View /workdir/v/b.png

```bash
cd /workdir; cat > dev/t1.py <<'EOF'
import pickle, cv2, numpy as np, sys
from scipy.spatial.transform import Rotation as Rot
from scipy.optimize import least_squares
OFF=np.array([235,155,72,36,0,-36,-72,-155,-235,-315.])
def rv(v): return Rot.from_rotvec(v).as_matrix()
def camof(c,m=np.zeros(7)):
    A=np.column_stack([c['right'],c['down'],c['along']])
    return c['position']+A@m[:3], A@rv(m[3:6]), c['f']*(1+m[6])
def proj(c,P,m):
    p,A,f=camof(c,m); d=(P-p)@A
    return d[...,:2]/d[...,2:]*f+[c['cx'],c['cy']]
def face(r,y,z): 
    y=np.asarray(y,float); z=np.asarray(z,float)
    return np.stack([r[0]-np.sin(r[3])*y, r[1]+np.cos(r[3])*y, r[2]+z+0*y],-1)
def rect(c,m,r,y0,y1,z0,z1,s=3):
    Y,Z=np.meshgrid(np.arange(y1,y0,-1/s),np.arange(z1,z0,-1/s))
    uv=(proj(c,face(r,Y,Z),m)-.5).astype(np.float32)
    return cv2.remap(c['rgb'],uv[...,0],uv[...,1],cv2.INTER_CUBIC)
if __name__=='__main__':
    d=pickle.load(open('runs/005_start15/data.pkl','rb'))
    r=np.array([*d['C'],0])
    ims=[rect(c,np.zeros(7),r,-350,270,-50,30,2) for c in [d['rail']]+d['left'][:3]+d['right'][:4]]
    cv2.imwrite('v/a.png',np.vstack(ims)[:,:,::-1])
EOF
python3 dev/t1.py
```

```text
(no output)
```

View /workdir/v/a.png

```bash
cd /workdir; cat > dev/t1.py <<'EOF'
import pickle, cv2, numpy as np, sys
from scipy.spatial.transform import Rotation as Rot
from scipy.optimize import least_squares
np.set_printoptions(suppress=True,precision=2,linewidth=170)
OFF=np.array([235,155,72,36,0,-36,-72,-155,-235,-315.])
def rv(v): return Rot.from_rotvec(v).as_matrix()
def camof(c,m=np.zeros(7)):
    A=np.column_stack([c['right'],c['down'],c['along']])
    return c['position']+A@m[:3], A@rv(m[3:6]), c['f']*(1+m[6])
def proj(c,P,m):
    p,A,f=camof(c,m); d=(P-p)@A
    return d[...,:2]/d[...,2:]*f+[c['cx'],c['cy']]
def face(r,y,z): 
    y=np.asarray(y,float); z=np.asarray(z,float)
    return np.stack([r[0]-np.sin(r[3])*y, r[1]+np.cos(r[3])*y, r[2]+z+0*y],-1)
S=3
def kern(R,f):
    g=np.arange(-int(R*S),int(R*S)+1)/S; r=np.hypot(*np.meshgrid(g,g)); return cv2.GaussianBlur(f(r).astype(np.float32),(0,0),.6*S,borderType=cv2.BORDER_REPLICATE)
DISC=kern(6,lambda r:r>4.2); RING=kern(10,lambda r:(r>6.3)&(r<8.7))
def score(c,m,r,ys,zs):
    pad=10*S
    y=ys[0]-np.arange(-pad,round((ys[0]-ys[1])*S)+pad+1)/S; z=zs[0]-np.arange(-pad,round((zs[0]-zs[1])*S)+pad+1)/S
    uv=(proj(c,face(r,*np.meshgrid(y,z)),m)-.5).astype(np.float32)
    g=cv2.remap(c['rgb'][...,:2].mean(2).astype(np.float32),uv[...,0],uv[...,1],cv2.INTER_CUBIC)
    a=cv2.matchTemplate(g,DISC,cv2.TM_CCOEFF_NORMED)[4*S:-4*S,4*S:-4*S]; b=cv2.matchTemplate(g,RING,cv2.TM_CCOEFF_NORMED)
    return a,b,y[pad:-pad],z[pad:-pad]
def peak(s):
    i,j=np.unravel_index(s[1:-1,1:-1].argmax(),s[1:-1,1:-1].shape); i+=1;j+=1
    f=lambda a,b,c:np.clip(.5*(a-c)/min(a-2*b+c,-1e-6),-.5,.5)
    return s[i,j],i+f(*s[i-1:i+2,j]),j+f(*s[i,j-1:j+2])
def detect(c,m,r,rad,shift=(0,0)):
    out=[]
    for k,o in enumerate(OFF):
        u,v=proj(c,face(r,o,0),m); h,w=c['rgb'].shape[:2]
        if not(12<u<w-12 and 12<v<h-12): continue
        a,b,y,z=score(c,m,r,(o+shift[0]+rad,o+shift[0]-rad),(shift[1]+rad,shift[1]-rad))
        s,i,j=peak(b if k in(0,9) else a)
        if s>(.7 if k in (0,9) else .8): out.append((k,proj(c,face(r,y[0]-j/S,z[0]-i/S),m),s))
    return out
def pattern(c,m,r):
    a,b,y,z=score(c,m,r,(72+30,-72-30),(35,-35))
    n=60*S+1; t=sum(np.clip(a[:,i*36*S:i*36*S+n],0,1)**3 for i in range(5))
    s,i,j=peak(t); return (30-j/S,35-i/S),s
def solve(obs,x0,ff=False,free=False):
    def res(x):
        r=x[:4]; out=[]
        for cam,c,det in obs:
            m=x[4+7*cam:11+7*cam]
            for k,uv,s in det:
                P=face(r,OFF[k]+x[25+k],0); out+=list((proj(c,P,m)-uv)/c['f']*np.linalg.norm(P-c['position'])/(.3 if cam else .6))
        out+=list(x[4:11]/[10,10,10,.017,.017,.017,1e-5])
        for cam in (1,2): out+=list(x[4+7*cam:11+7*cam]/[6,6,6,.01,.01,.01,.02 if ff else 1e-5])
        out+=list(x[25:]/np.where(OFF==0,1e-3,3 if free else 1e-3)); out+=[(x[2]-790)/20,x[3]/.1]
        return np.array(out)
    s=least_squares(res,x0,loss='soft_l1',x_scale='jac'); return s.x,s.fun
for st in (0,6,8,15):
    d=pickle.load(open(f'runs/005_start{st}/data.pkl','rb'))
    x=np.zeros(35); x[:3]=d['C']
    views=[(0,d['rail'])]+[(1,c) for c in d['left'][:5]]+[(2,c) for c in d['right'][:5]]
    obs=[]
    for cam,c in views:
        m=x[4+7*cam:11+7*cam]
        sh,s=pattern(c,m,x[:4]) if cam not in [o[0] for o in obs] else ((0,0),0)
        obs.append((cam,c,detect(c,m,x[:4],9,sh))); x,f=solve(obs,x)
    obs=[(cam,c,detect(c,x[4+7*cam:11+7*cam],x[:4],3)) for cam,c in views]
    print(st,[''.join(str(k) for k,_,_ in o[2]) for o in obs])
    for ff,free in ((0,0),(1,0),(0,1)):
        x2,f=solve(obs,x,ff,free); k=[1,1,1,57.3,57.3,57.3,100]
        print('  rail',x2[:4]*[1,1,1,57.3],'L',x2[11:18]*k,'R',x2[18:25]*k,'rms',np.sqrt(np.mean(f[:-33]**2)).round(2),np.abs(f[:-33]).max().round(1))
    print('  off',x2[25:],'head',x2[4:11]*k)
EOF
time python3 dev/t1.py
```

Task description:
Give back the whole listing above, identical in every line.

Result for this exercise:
View /workdir/v/b.png

```bash
cd /workdir; cat > dev/t1.py <<'EOF'
import pickle, cv2, numpy as np, sys
from scipy.spatial.transform import Rotation as Rot
from scipy.optimize import least_squares
OFF=np.array([235,155,72,36,0,-36,-72,-155,-235,-315.])
def rv(v): return Rot.from_rotvec(v).as_matrix()
def camof(c,m=np.zeros(7)):
    A=np.column_stack([c['right'],c['down'],c['along']])
    return c['position']+A@m[:3], A@rv(m[3:6]), c['f']*(1+m[6])
def proj(c,P,m):
    p,A,f=camof(c,m); d=(P-p)@A
    return d[...,:2]/d[...,2:]*f+[c['cx'],c['cy']]
def face(r,y,z): 
    y=np.asarray(y,float); z=np.asarray(z,float)
    return np.stack([r[0]-np.sin(r[3])*y, r[1]+np.cos(r[3])*y, r[2]+z+0*y],-1)
def rect(c,m,r,y0,y1,z0,z1,s=3):
    Y,Z=np.meshgrid(np.arange(y1,y0,-1/s),np.arange(z1,z0,-1/s))
    uv=(proj(c,face(r,Y,Z),m)-.5).astype(np.float32)
    return cv2.remap(c['rgb'],uv[...,0],uv[...,1],cv2.INTER_CUBIC)
if __name__=='__main__':
    d=pickle.load(open('runs/005_start15/data.pkl','rb'))
    r=np.array([*d['C'],0])
    ims=[rect(c,np.zeros(7),r,-350,270,-50,30,2) for c in [d['rail']]+d['left'][:3]+d['right'][:4]]
    cv2.imwrite('v/a.png',np.vstack(ims)[:,:,::-1])
EOF
python3 dev/t1.py
```

```text
(no output)
```

View /workdir/v/a.png

```bash
cd /workdir; cat > dev/t1.py <<'EOF'
import pickle, cv2, numpy as np, sys
from scipy.spatial.transform import Rotation as Rot
from scipy.optimize import least_squares
np.set_printoptions(suppress=True,precision=2,linewidth=170)
OFF=np.array([235,155,72,36,0,-36,-72,-155,-235,-315.])
def rv(v): return Rot.from_rotvec(v).as_matrix()
def camof(c,m=np.zeros(7)):
    A=np.column_stack([c['right'],c['down'],c['along']])
    return c['position']+A@m[:3], A@rv(m[3:6]), c['f']*(1+m[6])
def proj(c,P,m):
    p,A,f=camof(c,m); d=(P-p)@A
    return d[...,:2]/d[...,2:]*f+[c['cx'],c['cy']]
def face(r,y,z): 
    y=np.asarray(y,float); z=np.asarray(z,float)
    return np.stack([r[0]-np.sin(r[3])*y, r[1]+np.cos(r[3])*y, r[2]+z+0*y],-1)
S=3
def kern(R,f):
    g=np.arange(-int(R*S),int(R*S)+1)/S; r=np.hypot(*np.meshgrid(g,g)); return cv2.GaussianBlur(f(r).astype(np.float32),(0,0),.6*S,borderType=cv2.BORDER_REPLICATE)
DISC=kern(6,lambda r:r>4.2); RING=kern(10,lambda r:(r>6.3)&(r<8.7))
def score(c,m,r,ys,zs):
    pad=10*S
    y=ys[0]-np.arange(-pad,round((ys[0]-ys[1])*S)+pad+1)/S; z=zs[0]-np.arange(-pad,round((zs[0]-zs[1])*S)+pad+1)/S
    uv=(proj(c,face(r,*np.meshgrid(y,z)),m)-.5).astype(np.float32)
    g=cv2.remap(c['rgb'][...,:2].mean(2).astype(np.float32),uv[...,0],uv[...,1],cv2.INTER_CUBIC)
    a=cv2.matchTemplate(g,DISC,cv2.TM_CCOEFF_NORMED)[4*S:-4*S,4*S:-4*S]; b=cv2.matchTemplate(g,RING,cv2.TM_CCOEFF_NORMED)
    return a,b,y[pad:-pad],z[pad:-pad]
def peak(s):
    i,j=np.unravel_index(s[1:-1,1:-1].argmax(),s[1:-1,1:-1].shape); i+=1;j+=1
    f=lambda a,b,c:np.clip(.5*(a-c)/min(a-2*b+c,-1e-6),-.5,.5)
    return s[i,j],i+f(*s[i-1:i+2,j]),j+f(*s[i,j-1:j+2])
def detect(c,m,r,rad,shift=(0,0)):
    out=[]
    for k,o in enumerate(OFF):
        u,v=proj(c,face(r,o,0),m); h,w=c['rgb'].shape[:2]
        if not(12<u<w-12 and 12<v<h-12): continue
        a,b,y,z=score(c,m,r,(o+shift[0]+rad,o+shift[0]-rad),(shift[1]+rad,shift[1]-rad))
        s,i,j=peak(b if k in(0,9) else a)
        if s>(.7 if k in (0,9) else .8): out.append((k,proj(c,face(r,y[0]-j/S,z[0]-i/S),m),s))
    return out
def pattern(c,m,r):
    a,b,y,z=score(c,m,r,(72+30,-72-30),(35,-35))
    n=60*S+1; t=sum(np.clip(a[:,i*36*S:i*36*S+n],0,1)**3 for i in range(5))
    s,i,j=peak(t); return (30-j/S,35-i/S),s
def solve(obs,x0,ff=False,free=False):
    def res(x):
        r=x[:4]; out=[]
        for cam,c,det in obs:
            m=x[4+7*cam:11+7*cam]
            for k,uv,s in det:
                P=face(r,OFF[k]+x[25+k],0); out+=list((proj(c,P,m)-uv)/c['f']*np.linalg.norm(P-c['position'])/(.3 if cam else .6))
        out+=list(x[4:11]/[10,10,10,.017,.017,.017,1e-5])
        for cam in (1,2): out+=list(x[4+7*cam:11+7*cam]/[6,6,6,.01,.01,.01,.02 if ff else 1e-5])
        out+=list(x[25:]/np.where(OFF==0,1e-3,3 if free else 1e-3)); out+=[(x[2]-790)/20,x[3]/.1]
        return np.array(out)
    s=least_squares(res,x0,loss='soft_l1',x_scale='jac'); return s.x,s.fun
for st in (0,6,8,15):
    d=pickle.load(open(f'runs/005_start{st}/data.pkl','rb'))
    x=np.zeros(35); x[:3]=d['C']
    views=[(0,d['rail'])]+[(1,c) for c in d['left'][:5]]+[(2,c) for c in d['right'][:5]]
    obs=[]
    for cam,c in views:
        m=x[4+7*cam:11+7*cam]
        sh,s=pattern(c,m,x[:4]) if cam not in [o[0] for o in obs] else ((0,0),0)
        obs.append((cam,c,detect(c,m,x[:4],9,sh))); x,f=solve(obs,x)
    obs=[(cam,c,detect(c,x[4+7*cam:11+7*cam],x[:4],3)) for cam,c in views]
    print(st,[''.join(str(k) for k,_,_ in o[2]) for o in obs])
    for ff,free in ((0,0),(1,0),(0,1)):
        x2,f=solve(obs,x,ff,free); k=[1,1,1,57.3,57.3,57.3,100]
        print('  rail',x2[:4]*[1,1,1,57.3],'L',x2[11:18]*k,'R',x2[18:25]*k,'rms',np.sqrt(np.mean(f[:-33]**2)).round(2),np.abs(f[:-33]).max().round(1))
    print('  off',x2[25:],'head',x2[4:11]*k)
EOF
time python3 dev/t1.py
```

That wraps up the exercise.